Outro ponto polêmico foi o uso de contas para realizar as apostas nos vídeos promocionais. Virgínia esclareceu que não utilizava sua conta pessoal para as gravações, mas sim contas fornecidas pela própria empresa de apostas.

"É uma conta que eles mandam senha. É uma conta feita para eu jogar. Não é uma conta fake", explicou. Ela destacou que, embora a conta não fosse a mesma dos seguidores, o aplicativo utilizado era o mesmo acessado pelo público.

5. Arrependimento e continuidade das parcerias

Questionada sobre o impacto social das apostas e se pretende continuar fazendo propaganda para casas de apostas, Virgínia disse que não se arrepende de nenhuma ação publicitária, mas admitiu que pretende refletir sobre a continuidade das parcerias.

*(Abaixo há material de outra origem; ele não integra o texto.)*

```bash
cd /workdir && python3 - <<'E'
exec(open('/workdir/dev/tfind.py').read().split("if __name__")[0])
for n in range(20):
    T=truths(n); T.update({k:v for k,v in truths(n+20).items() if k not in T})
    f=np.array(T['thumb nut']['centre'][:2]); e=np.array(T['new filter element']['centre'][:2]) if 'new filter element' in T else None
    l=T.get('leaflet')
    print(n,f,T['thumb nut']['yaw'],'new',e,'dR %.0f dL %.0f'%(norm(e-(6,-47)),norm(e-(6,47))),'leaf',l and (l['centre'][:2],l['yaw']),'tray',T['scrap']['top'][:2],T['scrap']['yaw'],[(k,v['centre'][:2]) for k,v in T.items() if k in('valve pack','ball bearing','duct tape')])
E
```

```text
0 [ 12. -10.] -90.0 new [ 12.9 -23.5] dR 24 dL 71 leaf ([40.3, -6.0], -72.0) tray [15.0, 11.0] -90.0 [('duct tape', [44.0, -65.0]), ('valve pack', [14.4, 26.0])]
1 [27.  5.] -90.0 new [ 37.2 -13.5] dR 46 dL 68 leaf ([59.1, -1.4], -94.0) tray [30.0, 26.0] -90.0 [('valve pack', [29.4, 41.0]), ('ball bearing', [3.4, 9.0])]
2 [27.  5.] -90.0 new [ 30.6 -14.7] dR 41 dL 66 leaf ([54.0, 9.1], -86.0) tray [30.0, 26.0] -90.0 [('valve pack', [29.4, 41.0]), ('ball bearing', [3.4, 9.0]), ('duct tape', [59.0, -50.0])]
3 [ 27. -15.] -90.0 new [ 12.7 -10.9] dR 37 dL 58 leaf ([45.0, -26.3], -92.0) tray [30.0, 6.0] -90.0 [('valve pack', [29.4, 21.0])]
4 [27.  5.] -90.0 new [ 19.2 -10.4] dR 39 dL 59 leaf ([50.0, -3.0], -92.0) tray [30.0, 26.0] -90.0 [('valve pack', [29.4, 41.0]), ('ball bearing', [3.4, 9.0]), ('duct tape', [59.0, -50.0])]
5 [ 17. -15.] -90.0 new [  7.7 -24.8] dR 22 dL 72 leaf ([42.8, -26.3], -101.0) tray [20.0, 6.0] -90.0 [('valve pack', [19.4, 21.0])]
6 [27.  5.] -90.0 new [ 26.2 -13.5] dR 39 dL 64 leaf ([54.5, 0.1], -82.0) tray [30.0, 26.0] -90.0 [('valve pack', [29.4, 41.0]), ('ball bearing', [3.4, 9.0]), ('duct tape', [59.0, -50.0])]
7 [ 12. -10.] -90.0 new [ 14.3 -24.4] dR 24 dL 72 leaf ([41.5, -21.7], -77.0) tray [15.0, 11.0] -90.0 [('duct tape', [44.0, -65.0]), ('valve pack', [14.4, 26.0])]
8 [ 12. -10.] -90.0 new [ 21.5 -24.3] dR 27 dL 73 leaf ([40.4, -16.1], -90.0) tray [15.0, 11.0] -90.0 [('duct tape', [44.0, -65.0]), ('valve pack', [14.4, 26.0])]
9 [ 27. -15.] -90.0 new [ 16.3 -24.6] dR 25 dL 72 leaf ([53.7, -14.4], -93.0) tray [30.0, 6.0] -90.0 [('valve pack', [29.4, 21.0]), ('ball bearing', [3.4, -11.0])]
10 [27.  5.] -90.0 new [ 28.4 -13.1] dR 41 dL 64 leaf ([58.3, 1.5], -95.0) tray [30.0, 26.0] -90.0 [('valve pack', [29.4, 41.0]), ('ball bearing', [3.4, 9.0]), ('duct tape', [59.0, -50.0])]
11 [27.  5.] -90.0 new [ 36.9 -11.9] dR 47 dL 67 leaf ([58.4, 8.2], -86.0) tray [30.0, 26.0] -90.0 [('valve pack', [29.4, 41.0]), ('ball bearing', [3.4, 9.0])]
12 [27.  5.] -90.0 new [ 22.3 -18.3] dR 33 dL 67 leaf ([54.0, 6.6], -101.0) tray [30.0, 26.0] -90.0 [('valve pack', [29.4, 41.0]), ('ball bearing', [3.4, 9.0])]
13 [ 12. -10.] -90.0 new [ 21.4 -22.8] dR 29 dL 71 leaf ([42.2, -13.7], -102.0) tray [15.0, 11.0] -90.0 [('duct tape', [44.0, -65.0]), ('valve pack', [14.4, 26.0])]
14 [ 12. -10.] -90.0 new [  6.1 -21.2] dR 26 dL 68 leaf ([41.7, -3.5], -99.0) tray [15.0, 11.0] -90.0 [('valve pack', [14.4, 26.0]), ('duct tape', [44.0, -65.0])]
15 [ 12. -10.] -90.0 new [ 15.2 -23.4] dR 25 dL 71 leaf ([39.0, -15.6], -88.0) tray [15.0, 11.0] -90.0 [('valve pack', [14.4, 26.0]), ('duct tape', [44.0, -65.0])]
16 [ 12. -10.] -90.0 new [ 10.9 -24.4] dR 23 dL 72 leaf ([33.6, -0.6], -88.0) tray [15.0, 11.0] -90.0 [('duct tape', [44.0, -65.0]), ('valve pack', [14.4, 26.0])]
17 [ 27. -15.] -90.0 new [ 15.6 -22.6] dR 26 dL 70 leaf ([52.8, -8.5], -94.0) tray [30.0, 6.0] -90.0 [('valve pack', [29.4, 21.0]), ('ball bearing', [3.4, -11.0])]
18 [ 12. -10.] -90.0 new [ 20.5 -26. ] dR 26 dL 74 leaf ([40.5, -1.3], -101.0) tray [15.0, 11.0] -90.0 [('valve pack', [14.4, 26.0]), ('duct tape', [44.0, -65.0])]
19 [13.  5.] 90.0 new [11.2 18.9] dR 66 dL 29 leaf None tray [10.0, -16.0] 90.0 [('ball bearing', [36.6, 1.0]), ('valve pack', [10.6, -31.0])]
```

"Eu não me arrependo de absolutamente nada do que já fiz na minha vida. Acredito que tudo serviu de ensinamento. Vou chegar em casa e pensar, pode ter certeza", afirmou.

Ela também destacou que não tem como socorrer seguidores que enfrentam problemas financeiros por causa das apostas. "Eu não tenho poder de fazer nada. Então, aí, tá complicado", disse a influenciadora.

O que acontece agora?

Após o depoimento, a CPI das Bets continuará ouvindo outros influenciadores e representantes de casas de apostas. A investigação busca entender como as campanhas publicitárias podem ter incentivado práticas de jogo irresponsáveis e quais medidas podem ser tomadas para proteger os consumidores.

Virginia entregou à comissão documentos relacionados aos contratos com as empresas Esportes da Sorte e Blaze, e eles serão analisados sob sigilo. A expectativa é que os depoimentos de outras personalidades ajudem a esclarecer o papel dos influenciadores na promoção dos jogos de azar.

Prazo apertado

O colegiado terá até 14 de junho para concluir seus trabalhos, após prorrogação de 45 dias. A CPI busca esclarecer o impacto das apostas digitais na saúde financeira dos brasileiros e apurar possíveis ilícitos. A relatora afirmou que a CPI busca, acima de tudo, aprimorar a legislação para que o setor funcione "de forma menos prejudicial possível aos brasileiros".